TriSept Buys Orbex Launch
(Source: Space News)
Satellite integrator TriSept has purchased a launch of an Orbex rocket.
That deal, announced Tuesday, covers the launch of an Orbex Prime small
launch vehicle from the spaceport under development near Sutherland,
Scotland, in 2022. TriSept's rideshare mission is likely to send up to
20 cubesats and microsatellites into orbit. Orbex Prime, designed to
place up to 150 kilograms into a sun-synchronous orbit, is scheduled to
make its first launch in late 2021. (1/15)
China Launches Smallsats
on Long March 2D (Source: NasaSpaceFlight.com)
China launched several smallsats Tuesday night. A Long March 2D rocket
lifted off from the Taiyuan Satellite Launch Center at 9:53 p.m.

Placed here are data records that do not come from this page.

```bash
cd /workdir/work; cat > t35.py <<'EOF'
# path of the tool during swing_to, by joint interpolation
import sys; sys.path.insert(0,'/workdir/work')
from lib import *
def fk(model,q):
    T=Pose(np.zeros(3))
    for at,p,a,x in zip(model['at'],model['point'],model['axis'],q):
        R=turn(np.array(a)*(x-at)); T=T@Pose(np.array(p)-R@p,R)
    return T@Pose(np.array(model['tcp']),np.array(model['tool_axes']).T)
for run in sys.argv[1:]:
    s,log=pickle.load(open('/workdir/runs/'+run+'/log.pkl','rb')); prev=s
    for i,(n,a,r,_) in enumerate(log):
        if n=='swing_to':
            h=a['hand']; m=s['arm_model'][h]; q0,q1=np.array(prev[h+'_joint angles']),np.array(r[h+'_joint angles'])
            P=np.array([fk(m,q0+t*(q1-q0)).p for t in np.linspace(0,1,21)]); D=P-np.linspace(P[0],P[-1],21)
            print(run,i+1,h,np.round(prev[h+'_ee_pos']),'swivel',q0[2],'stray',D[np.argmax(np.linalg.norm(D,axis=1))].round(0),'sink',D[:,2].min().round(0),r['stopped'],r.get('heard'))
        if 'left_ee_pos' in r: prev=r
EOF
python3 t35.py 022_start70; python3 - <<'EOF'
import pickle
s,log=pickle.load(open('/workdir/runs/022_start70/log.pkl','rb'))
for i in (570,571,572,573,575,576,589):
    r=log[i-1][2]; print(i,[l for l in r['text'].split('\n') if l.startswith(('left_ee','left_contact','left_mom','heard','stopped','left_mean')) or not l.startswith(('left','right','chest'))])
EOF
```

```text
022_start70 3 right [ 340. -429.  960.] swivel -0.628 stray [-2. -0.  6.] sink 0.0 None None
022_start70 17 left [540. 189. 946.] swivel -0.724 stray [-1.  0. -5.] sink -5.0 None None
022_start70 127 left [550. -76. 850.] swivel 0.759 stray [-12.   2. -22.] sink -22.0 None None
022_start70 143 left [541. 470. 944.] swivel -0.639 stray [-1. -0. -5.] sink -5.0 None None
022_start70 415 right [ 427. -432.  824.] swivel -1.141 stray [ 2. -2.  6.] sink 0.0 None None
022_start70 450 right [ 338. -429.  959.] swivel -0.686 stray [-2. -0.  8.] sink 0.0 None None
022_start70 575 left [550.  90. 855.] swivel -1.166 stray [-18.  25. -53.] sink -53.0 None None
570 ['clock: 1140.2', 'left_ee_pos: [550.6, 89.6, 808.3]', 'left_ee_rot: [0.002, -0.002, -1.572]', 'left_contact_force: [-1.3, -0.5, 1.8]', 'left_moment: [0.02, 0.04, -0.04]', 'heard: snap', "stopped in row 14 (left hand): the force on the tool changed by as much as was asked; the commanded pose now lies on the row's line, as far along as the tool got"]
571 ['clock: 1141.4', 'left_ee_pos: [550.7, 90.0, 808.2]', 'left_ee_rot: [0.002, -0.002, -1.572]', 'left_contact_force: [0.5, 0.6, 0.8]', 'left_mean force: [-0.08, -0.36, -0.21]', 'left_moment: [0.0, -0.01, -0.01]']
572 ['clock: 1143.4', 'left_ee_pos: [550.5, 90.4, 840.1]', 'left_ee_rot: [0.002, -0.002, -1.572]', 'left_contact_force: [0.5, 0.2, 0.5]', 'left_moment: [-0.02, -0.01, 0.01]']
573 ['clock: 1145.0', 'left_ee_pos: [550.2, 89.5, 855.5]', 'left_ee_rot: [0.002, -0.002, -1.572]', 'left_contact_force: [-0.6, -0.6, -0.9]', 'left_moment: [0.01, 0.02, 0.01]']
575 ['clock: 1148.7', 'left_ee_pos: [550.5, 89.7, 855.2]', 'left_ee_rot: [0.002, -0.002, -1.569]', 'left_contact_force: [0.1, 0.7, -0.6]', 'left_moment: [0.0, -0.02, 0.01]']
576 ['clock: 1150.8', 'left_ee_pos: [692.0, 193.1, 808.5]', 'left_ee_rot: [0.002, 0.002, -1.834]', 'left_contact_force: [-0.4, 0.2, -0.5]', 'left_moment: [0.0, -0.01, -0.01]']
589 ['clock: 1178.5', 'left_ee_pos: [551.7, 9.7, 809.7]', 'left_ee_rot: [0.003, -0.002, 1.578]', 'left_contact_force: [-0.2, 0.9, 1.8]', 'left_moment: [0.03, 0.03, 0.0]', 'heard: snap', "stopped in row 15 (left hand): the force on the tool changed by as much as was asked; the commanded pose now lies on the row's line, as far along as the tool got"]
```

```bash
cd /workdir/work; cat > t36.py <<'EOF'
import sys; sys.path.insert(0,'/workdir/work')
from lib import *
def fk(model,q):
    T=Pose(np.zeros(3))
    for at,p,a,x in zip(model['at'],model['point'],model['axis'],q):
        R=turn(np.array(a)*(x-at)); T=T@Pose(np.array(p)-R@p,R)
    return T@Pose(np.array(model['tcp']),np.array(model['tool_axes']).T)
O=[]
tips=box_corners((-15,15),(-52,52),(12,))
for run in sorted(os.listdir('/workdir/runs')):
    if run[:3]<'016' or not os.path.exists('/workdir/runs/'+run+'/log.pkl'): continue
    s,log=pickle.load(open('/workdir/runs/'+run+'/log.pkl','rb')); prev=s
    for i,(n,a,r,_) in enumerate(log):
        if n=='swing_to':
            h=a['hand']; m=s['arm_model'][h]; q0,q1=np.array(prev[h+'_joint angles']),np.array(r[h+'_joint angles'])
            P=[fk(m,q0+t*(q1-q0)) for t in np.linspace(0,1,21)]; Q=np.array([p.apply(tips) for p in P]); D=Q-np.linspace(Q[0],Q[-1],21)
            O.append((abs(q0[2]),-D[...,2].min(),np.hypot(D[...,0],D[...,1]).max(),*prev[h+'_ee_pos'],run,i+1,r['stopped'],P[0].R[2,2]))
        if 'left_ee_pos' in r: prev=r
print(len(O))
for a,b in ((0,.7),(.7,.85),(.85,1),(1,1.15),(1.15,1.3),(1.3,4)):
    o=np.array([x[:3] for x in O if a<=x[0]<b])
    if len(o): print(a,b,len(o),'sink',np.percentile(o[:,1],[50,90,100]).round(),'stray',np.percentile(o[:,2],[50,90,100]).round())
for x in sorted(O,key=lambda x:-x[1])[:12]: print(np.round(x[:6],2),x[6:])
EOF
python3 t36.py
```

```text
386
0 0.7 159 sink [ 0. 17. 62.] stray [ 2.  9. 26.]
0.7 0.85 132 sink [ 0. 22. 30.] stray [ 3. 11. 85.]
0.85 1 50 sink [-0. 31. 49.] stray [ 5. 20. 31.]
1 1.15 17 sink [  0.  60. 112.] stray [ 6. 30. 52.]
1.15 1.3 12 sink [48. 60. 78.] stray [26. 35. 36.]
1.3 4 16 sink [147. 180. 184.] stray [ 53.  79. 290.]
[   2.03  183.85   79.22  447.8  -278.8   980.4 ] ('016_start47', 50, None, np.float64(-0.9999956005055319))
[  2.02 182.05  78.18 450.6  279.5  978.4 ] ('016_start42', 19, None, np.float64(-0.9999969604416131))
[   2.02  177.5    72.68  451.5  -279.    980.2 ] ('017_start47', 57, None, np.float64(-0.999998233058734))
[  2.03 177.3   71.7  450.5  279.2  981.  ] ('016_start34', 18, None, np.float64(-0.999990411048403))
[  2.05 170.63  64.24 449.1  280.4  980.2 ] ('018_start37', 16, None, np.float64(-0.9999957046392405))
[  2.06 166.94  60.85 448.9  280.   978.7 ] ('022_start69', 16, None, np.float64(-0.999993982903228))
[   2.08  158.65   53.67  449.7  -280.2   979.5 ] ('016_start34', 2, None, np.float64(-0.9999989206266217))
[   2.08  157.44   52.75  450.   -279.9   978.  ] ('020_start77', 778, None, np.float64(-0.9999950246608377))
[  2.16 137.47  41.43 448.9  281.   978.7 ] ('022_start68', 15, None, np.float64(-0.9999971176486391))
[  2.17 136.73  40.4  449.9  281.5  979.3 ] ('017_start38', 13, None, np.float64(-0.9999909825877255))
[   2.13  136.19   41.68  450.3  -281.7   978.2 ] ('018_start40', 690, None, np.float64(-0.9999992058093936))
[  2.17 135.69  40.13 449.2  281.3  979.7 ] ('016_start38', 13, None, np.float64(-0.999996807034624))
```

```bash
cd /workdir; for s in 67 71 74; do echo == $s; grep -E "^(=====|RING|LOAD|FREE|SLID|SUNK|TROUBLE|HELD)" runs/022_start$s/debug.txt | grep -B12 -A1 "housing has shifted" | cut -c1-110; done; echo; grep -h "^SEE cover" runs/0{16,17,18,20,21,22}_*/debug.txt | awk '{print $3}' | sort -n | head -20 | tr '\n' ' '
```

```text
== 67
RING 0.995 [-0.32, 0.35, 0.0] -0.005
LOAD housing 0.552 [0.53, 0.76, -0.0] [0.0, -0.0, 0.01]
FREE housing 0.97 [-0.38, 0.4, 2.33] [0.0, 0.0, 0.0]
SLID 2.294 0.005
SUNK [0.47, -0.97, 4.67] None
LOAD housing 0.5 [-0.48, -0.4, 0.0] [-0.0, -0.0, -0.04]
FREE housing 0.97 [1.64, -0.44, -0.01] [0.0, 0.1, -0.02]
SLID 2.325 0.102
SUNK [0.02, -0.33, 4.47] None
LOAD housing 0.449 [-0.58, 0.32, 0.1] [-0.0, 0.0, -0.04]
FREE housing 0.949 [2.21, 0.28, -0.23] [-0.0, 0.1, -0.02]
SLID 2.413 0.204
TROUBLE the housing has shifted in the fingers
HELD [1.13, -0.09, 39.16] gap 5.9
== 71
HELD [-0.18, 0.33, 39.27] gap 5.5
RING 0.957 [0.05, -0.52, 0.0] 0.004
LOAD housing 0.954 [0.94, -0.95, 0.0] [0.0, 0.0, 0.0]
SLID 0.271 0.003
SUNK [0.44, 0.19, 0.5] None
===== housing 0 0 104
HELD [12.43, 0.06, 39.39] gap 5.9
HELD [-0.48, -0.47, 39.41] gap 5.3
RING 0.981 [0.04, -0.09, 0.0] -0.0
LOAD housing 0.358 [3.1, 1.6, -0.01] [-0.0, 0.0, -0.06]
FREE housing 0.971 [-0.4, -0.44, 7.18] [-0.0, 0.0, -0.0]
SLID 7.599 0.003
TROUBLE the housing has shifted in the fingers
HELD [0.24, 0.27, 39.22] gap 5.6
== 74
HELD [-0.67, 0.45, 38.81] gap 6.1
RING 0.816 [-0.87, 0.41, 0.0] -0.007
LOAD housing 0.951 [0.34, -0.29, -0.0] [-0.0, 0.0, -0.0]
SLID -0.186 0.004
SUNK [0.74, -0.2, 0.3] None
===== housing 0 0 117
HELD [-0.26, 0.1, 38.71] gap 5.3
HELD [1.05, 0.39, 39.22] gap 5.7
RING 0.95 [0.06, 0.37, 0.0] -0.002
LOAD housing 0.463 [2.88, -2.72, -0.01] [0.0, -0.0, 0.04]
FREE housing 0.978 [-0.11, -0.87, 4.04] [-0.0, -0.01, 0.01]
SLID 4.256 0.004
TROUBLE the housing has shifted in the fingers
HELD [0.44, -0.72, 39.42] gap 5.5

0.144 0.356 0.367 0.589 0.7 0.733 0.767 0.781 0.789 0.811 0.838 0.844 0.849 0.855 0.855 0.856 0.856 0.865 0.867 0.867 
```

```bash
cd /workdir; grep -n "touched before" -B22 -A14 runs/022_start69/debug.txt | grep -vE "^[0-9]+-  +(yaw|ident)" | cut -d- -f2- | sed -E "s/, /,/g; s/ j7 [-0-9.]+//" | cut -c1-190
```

Eastern, carrying as its primary payload the Kuanfu-1 remote sensing
satellite, part of a constellation called Jilin-1. The rocket carried
several other satellites, including two imaging satellites for
Argentine company Satellogic. (1/15)
Pentagon: Space Force
Creation Won't Slow Ongoing Space Acquisitions (Source:
Space News)
A Pentagon official said Tuesday the creation of the U.S. Space Force
should not slow down space-related acquisitions. Ellen Lord,
undersecretary of defense for acquisition and sustainment, said that
while it may take some time to create the new service's acquisition
bureaucracy, she did not expect major programs to slow down as a result
of those changes. The defense authorization bill enacted last month
calls for a breakup the office of the assistant secretary of the Air
Force for acquisition and for the transfer of space programs to a new
organization led by a principal assistant to the secretary of the Air
Force for space acquisition and integration. (1/15)
Length of Satellite
De-Orbit Rule Debated (Source: Space News)
The current 25-year rule for deorbiting satellites is still useful
provided operators are willing to comply with it. Many in the space
industry have called for reducing that guideline to as little as 5-10
years because of the growing number of satellites in low Earth orbit.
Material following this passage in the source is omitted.